Мир и поэт — это искра, получающаяся в результате контакта.
У Сергея Есенина была большая корзина — кошница. В таких корзинах держат семена для посева. Из кошниц, перекинув перевязь через плечо, сеятель брал горстью зерно и рассыпал его по пашне.
Есенин держал в корзине карточки; на них были написаны слова. Иногда поэт раскладывал карточки по столу.
Поэт ищет себя на путях слова, закрепившего в себе мышление человечества.
Человек живет для того, чтобы добраться до истинного видения вещи, но ему нельзя потерять выхода к людям, чтобы не заблудиться в пыльном лабиринте самоощущения.
Человек познает самого себя не для того, чтобы говорить с собой, и не для того только, чтобы говорить о себе, а для того, чтобы разговаривать с другими. Это единственный способ самопознания.

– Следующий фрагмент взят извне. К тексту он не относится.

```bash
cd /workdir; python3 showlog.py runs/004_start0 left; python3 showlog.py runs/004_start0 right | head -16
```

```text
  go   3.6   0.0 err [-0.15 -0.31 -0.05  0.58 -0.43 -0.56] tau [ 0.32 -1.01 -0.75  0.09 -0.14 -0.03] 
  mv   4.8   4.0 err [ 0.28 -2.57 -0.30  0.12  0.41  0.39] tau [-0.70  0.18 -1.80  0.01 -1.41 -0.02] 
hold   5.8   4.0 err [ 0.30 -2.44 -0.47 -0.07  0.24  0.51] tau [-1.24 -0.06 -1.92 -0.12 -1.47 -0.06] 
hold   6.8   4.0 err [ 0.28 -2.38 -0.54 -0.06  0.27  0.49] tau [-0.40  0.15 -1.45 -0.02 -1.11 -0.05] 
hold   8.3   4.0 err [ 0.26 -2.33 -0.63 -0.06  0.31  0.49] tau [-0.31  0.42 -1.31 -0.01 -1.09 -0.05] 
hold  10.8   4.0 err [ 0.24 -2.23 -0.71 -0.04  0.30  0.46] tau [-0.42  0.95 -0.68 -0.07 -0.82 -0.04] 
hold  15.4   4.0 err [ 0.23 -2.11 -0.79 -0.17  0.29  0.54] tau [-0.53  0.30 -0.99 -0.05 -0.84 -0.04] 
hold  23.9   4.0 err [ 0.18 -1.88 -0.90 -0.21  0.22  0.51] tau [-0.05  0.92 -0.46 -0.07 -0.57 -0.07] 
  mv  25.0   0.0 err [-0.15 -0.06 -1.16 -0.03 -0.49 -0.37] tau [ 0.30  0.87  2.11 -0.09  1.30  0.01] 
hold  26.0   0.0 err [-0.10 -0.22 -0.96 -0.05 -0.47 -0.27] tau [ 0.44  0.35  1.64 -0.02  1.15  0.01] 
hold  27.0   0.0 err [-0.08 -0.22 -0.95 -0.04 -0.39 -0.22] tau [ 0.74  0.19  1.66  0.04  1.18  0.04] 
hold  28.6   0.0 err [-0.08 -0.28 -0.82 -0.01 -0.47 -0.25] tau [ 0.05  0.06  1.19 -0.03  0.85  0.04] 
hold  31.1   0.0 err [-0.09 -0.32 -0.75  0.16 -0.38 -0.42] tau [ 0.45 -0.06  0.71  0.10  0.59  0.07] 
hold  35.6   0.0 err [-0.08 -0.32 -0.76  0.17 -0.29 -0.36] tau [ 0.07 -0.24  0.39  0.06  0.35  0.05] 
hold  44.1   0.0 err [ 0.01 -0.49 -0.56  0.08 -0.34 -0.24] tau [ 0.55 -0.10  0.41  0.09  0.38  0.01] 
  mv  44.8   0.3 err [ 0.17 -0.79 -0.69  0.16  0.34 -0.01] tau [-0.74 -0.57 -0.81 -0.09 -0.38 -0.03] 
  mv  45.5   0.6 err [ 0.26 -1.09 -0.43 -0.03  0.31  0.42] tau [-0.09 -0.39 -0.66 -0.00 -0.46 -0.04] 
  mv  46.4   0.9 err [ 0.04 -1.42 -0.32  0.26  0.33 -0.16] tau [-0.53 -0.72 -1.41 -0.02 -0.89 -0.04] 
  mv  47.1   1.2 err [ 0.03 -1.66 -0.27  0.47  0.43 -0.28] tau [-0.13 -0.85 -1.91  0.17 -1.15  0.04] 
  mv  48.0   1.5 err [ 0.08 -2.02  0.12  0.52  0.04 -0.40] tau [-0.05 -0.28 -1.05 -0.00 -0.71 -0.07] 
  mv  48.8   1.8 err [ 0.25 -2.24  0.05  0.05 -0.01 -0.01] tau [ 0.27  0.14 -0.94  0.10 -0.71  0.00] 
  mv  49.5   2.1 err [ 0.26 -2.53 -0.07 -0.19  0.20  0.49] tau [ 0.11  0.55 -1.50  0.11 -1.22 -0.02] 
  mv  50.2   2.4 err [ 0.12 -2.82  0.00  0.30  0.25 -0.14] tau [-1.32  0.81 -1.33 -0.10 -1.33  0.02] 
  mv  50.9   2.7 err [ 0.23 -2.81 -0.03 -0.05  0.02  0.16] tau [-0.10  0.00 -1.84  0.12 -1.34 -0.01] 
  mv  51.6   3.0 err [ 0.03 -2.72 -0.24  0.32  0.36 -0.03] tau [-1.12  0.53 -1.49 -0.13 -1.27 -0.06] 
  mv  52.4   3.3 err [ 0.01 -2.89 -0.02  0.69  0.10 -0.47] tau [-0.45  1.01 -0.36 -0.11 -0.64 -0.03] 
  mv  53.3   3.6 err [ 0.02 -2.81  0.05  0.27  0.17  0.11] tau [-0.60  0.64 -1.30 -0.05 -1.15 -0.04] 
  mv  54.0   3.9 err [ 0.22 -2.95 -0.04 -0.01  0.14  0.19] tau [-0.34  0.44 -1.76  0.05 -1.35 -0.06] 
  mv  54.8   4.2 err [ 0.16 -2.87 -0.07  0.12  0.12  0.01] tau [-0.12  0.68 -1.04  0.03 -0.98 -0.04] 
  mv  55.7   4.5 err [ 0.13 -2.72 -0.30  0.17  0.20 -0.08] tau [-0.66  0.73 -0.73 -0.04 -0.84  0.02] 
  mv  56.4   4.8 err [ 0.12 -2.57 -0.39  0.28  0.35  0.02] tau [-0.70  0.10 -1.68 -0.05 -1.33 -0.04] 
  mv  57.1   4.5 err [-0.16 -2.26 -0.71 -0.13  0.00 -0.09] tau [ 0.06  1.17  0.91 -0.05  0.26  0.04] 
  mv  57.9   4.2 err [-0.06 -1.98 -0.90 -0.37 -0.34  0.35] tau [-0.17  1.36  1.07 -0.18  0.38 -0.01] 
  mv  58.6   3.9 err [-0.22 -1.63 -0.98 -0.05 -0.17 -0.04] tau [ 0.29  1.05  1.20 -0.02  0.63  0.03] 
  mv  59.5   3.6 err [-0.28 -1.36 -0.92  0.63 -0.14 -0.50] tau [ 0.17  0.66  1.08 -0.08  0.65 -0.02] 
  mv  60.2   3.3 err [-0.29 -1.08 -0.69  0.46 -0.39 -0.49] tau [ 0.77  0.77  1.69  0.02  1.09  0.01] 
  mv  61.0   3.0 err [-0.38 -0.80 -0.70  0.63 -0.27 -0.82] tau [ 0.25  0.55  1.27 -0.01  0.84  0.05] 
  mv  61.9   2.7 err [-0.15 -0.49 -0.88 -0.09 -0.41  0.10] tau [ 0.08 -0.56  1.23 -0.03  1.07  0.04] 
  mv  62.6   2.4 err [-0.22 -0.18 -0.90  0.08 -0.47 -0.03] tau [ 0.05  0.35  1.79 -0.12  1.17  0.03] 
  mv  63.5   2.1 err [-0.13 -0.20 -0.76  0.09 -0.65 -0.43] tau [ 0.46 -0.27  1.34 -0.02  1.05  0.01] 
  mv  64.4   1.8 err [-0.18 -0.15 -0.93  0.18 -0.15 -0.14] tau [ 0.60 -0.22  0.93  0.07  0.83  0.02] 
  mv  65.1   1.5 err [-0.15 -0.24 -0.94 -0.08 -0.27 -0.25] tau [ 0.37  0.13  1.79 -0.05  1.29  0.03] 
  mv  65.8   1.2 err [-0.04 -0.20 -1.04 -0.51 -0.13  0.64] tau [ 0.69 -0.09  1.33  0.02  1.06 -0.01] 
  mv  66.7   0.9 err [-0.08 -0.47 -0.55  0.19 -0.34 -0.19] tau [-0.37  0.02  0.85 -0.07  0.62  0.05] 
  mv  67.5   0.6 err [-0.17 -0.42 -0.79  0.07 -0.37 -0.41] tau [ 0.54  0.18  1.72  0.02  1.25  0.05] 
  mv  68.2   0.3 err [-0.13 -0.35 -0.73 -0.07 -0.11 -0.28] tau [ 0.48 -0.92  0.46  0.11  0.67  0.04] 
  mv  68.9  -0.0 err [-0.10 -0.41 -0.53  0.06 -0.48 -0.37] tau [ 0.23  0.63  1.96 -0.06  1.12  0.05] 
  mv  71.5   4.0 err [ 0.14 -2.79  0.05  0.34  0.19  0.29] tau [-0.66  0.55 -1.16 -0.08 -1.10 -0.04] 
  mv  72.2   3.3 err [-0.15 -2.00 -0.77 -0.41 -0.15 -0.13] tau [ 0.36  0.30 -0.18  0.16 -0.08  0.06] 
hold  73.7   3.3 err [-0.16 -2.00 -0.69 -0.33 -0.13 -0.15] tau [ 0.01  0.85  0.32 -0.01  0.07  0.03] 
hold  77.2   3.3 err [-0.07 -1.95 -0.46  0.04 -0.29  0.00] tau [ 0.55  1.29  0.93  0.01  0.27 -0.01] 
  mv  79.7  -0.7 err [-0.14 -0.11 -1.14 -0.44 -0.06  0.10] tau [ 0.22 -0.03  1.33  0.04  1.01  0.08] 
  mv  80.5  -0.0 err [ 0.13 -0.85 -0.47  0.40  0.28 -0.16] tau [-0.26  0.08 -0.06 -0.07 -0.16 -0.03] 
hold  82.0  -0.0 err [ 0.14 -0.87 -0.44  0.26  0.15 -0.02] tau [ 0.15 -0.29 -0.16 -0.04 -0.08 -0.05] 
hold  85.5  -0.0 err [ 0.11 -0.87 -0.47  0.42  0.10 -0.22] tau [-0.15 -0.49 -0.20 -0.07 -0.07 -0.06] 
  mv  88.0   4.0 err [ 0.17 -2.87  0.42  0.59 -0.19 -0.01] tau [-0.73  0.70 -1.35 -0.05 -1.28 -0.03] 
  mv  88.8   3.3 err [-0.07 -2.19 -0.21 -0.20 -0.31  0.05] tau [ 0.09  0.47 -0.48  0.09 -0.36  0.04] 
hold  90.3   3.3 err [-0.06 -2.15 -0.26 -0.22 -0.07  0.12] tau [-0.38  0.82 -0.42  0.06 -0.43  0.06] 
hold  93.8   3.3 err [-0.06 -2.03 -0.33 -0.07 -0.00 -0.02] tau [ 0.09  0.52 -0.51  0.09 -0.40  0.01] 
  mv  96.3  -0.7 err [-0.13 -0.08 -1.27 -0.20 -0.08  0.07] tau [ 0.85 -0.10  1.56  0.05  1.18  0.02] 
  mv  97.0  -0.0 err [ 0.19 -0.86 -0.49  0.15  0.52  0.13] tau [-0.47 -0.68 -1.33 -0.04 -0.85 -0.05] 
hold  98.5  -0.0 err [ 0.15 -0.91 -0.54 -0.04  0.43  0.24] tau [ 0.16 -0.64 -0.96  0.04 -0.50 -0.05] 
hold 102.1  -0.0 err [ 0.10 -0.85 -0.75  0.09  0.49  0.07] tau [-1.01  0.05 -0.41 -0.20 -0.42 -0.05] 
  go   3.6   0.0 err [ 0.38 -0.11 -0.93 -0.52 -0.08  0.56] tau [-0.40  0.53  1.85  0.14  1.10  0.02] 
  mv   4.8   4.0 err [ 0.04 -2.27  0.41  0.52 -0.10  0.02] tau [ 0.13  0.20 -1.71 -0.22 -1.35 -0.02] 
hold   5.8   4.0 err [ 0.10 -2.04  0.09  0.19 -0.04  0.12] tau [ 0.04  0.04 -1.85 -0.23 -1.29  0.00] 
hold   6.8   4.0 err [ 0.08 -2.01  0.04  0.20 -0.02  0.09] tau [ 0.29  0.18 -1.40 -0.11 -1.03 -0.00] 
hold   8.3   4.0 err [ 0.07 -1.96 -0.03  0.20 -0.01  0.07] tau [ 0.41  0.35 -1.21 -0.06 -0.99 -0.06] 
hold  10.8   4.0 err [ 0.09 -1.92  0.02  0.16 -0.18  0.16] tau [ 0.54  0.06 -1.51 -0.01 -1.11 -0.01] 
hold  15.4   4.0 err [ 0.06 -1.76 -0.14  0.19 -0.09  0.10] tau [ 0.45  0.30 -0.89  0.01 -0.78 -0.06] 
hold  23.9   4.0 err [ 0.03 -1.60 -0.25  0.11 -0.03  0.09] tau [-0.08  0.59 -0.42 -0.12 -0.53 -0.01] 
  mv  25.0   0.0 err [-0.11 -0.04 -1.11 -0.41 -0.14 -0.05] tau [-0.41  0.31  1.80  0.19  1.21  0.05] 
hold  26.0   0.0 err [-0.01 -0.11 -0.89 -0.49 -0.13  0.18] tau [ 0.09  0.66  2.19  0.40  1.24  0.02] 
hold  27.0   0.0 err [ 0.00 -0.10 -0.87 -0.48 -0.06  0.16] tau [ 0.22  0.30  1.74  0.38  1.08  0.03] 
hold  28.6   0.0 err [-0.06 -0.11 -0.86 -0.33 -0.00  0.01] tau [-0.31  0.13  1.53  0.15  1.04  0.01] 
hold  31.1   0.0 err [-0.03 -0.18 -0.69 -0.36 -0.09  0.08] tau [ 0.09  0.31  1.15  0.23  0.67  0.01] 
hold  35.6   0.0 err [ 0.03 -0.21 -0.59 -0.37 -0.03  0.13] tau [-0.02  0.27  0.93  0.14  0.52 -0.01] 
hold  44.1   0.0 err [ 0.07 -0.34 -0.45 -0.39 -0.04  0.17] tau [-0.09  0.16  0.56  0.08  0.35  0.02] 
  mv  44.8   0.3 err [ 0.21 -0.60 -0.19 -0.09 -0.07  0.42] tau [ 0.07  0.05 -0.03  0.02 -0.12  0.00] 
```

Смена литературных школ связана с изменением задач, которые ставит перед собою искусство. В то же время каждая литературная форма, пользуясь общим языковым мышлением, задает себе программу использования общечеловеческого мышления, по-новому определяет значение красивого, трогательного, нужного, страшного и переосмысливает взаимоотношение смыслов, то есть форму произведения.
Существовал старый академический художник, учитель великих — П. Чистяков. Он говорил, что, рисуя форму тела, хорошо осмысливать ее через приближение к геометрическим формам — шара, конуса, цилиндра, строить форму в пространстве, нащупывать ее через геометрию.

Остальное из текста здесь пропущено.